Failure to Revise and Update Individualized Care Plans for Oxygen Use and Fall Risk
Penalty
Summary
The deficiency involves the facility’s failure to ensure ongoing revision and updating of individualized care plans in accordance with residents’ conditions and treatments. For one resident with diagnoses including Alzheimer’s disease, dementia, adult failure to thrive, type 2 diabetes mellitus, and chronic ischemic heart disease, surveyors observed the resident lying in bed with oxygen in use at 2L via nasal cannula. The oxygen tubing had no label with a date, there was no physician order for oxygen administration in the active orders, and there was no care plan addressing oxygen use. The DON acknowledged that oxygen use should have a physician’s order and that the tubing should be labeled with a date, and the Administrator was informed that there was no care plan for the oxygen therapy.
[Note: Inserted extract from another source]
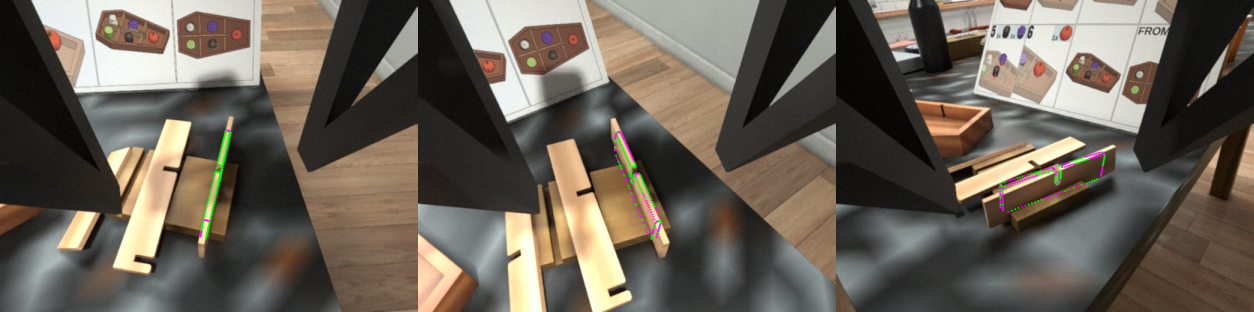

Another resident, an older adult with multiple diagnoses including chronic respiratory failure with hypoxia, tracheostomy and ventilator dependence, gastrostomy, left femur fracture with routine healing, essential hypertension, seizure disorder, anxiety disorder, depressive disorders, generalized edema, left hip pain, diaphragmatic hernia, and delirium, was identified as being at high risk for falls per a Fall Risk scale. The resident’s fall care plan, initiated for high fall risk with problems such as gait/balance issues, poor communication/comprehension, decreased safety awareness, and adverse behaviors, contained dated interventions such as keeping furniture locked, educating the resident to use the call light, and bilateral floor mats. However, on subsequent dates, entries of 11/29/25 and 12/1/25 documented “no intervention” instead of updated fall-prevention measures after falls. The DON stated that the fall care plan should be updated after each fall with appropriate interventions, and the Administrator stated that his expectation is that care plans be updated after appropriate interventions are discussed, indicating that this did not occur as required by facility policy for comprehensive care plans.